MoreExtra· 45 min read

Global Exception Handling & Uniform Errors

A job-ready API returns the same tidy error shape for every failure — done in one central place with @ControllerAdvice, not scattered try/catch.

What you will learn

  • Build one @RestControllerAdvice that handles all errors
  • Return a consistent JSON error body for every failure
  • Handle validation errors cleanly

Why one central handler?

In the last lesson you saw @RestControllerAdvice catch one exception type. The real power is bigger: it lets you handle every error from every controller in one class, so all your errors come back in the same shape. That consistency is what separates a hobby API from a professional one.

Imagine a front-end developer using your API. If a 404 returns {"error":"..."}, a validation error returns a Spring default blob, and a server error returns a stack trace, they have to handle three different shapes. With a global handler, every error looks the same, so they write the error-handling code once.

Step 1: define one error shape

First decide the JSON every error will use. A small DTO does the job — a timestamp, a status code, and a message:

A single, consistent error body for the whole API
public class ApiError {
    private Instant timestamp = Instant.now();
    private int status;
    private String message;
    public ApiError(int status, String message) {
        this.status = status; this.message = message;
    }
    // getters ...
}

Note: Output: (No output — this just defines the shape every error response will take, e.g. {"timestamp":"...","status":404,"message":"..."}.)

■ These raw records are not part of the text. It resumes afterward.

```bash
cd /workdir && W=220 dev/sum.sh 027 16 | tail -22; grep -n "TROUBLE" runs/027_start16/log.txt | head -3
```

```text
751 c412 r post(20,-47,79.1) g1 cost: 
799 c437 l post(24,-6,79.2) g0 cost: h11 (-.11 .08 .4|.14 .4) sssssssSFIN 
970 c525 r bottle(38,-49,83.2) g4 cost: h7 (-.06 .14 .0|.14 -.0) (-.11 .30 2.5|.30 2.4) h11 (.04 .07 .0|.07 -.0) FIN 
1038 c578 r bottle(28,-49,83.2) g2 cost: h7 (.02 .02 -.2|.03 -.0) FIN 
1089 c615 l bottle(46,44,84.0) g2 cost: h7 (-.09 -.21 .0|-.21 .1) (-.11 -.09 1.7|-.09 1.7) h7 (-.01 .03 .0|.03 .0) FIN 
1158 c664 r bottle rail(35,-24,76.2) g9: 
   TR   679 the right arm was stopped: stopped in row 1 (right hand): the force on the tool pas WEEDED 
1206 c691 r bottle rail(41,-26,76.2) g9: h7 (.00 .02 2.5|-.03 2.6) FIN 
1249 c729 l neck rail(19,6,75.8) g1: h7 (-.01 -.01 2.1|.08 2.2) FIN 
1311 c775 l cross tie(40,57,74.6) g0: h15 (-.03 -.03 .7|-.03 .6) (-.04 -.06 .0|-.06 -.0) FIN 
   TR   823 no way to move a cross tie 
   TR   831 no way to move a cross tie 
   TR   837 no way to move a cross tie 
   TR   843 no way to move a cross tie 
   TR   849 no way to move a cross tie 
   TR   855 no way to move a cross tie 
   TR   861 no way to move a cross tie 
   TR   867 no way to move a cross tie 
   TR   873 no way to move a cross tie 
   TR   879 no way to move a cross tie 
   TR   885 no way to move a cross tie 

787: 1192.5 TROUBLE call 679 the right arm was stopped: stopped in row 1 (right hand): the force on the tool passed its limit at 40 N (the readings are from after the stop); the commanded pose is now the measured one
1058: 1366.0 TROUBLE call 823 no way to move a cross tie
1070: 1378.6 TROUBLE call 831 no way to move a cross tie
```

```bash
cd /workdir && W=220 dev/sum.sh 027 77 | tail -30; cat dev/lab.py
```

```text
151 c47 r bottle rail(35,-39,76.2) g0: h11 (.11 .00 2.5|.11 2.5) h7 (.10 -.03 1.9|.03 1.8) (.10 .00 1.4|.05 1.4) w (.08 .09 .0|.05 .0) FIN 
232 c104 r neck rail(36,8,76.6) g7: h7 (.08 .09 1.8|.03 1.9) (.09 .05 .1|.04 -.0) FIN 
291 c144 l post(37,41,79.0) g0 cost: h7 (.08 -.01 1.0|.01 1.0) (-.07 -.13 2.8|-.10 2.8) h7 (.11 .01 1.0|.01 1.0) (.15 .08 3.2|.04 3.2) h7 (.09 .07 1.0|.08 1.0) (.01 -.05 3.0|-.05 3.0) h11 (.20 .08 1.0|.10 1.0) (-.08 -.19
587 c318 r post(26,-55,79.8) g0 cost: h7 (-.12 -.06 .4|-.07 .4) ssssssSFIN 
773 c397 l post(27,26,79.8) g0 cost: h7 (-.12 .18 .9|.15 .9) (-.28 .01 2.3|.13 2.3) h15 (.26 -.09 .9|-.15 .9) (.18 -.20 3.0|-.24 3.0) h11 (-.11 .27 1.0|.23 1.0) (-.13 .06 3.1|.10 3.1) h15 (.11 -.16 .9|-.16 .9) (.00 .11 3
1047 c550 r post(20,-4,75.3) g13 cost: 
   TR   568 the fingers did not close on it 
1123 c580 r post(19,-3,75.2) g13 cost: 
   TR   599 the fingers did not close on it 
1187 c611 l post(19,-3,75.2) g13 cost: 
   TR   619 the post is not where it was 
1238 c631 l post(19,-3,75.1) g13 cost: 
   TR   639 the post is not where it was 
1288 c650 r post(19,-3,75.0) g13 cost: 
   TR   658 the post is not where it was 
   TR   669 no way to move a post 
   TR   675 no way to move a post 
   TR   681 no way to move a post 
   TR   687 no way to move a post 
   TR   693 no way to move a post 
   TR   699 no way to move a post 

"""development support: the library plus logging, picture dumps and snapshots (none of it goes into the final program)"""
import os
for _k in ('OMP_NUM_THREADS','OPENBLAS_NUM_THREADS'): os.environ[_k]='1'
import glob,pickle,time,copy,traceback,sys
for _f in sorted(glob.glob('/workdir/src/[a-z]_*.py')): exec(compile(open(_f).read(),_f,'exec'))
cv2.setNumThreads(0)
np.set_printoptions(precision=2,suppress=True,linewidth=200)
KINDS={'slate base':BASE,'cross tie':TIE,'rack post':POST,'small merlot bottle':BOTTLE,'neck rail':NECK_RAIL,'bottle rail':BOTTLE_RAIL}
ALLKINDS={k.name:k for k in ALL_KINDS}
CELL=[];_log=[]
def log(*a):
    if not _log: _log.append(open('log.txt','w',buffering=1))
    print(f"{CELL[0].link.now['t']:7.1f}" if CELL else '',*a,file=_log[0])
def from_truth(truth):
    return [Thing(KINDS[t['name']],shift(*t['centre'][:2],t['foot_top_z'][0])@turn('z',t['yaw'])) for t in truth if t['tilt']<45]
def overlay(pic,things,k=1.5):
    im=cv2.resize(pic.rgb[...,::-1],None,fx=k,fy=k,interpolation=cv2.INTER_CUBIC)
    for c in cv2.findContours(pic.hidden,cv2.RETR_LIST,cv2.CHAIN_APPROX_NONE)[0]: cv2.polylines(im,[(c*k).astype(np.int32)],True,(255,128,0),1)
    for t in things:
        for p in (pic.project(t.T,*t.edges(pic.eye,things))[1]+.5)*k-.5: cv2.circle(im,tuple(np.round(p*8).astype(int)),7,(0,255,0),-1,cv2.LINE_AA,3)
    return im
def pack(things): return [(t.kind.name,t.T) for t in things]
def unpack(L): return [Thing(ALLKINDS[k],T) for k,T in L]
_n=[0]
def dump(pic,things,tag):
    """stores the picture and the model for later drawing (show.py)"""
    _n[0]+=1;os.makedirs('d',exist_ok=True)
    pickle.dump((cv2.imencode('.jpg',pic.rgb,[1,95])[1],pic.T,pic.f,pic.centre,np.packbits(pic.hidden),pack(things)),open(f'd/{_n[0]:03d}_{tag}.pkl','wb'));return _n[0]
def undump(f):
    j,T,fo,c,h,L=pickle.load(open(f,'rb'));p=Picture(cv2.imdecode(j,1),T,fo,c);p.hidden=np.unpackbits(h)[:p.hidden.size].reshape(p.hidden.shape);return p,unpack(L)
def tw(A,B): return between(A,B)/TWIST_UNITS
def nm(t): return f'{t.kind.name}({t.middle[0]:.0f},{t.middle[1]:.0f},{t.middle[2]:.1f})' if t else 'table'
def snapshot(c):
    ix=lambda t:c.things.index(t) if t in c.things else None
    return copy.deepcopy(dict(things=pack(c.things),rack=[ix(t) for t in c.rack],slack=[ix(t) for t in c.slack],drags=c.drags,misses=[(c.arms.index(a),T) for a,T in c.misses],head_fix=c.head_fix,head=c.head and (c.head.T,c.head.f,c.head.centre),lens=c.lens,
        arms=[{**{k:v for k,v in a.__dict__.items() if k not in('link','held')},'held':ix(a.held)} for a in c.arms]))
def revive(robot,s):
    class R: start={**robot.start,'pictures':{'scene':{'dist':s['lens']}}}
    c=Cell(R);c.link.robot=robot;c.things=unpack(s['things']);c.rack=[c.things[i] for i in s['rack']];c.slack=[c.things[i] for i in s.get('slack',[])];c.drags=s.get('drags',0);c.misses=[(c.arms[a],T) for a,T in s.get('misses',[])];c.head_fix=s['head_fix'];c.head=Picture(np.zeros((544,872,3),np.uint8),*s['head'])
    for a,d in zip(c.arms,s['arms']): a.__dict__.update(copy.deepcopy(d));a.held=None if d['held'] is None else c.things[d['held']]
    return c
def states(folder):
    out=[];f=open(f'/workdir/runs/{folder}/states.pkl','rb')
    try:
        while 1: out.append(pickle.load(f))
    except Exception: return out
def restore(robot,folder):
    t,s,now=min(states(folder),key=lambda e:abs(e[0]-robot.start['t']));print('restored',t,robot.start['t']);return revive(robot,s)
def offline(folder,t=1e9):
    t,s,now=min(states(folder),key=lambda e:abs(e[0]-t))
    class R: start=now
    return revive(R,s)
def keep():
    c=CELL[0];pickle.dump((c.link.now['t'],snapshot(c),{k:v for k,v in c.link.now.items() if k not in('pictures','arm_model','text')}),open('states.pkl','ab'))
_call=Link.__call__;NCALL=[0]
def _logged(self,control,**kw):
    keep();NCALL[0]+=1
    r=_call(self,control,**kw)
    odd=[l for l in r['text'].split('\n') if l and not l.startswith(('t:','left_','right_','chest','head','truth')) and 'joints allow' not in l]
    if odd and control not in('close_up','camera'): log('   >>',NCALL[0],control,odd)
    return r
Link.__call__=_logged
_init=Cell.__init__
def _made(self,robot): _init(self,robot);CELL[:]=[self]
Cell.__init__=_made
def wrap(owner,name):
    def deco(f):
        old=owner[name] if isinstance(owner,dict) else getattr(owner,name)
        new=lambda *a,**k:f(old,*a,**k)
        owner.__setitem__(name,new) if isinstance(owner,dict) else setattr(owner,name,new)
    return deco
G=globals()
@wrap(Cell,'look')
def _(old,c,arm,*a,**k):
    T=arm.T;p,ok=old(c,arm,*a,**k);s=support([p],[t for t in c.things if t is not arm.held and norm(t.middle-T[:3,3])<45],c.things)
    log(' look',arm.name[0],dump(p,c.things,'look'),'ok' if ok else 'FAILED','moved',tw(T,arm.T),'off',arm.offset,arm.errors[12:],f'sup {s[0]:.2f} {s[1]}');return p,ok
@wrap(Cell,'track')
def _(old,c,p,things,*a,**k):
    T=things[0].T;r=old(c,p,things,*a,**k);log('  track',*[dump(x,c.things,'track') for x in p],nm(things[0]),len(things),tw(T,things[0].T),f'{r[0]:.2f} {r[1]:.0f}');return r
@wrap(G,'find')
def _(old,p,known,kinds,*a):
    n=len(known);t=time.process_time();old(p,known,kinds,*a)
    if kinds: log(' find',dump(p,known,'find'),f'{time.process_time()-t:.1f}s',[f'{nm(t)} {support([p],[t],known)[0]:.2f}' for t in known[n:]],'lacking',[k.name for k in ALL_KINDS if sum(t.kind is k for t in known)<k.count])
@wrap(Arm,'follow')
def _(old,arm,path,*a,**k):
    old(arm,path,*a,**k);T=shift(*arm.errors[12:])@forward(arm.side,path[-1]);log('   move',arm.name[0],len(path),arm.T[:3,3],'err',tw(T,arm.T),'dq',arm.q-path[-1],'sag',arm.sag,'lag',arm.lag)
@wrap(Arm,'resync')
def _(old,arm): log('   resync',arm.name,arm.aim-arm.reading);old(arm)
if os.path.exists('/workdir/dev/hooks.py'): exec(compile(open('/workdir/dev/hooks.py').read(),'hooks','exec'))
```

Step 2: the global handler

Now one @RestControllerAdvice class catches the different error types and turns each into an ApiError with the right status. ResponseEntity lets us set both the body and the HTTP status:

One class that handles 404, 400 and 500 uniformly
@RestControllerAdvice
public class GlobalExceptionHandler {

    // 404 — our own "not found" exception
    @ExceptionHandler(NotFoundException.class)
    public ResponseEntity<ApiError> handleNotFound(NotFoundException ex) {
        ApiError body = new ApiError(404, ex.getMessage());
        return ResponseEntity.status(404).body(body);
    }

    // 400 — bean validation failures (@Valid)
    @ExceptionHandler(MethodArgumentNotValidException.class)
    public ResponseEntity<ApiError> handleValidation(MethodArgumentNotValidException ex) {
        String msg = ex.getBindingResult().getFieldErrors().stream()
            .map(e -> e.getField() + ": " + e.getDefaultMessage())
            .collect(Collectors.joining(", "));
        return ResponseEntity.status(400).body(new ApiError(400, msg));
    }

    // 500 — the safety net for anything unexpected
    @ExceptionHandler(Exception.class)
    public ResponseEntity<ApiError> handleAny(Exception ex) {
        return ResponseEntity.status(500)
            .body(new ApiError(500, "Something went wrong"));
    }
}

Note: Output (three different failures, one consistent shape): GET /products/999 (missing) -> 404 {"timestamp":"2026-06-13T10:00:00Z","status":404,"message":"No product with id 999"} POST /products {"name":"","price":-5} (invalid) -> 400 {"timestamp":"...","status":400,"message":"name: Name is required, price: Price cannot be negative"} Any unexpected crash -> 500 {"timestamp":"...","status":500,"message":"Something went wrong"} Three very different problems, but every response has the same fields — timestamp, status, message. The 500 handler hides the internal details and never leaks a stack trace.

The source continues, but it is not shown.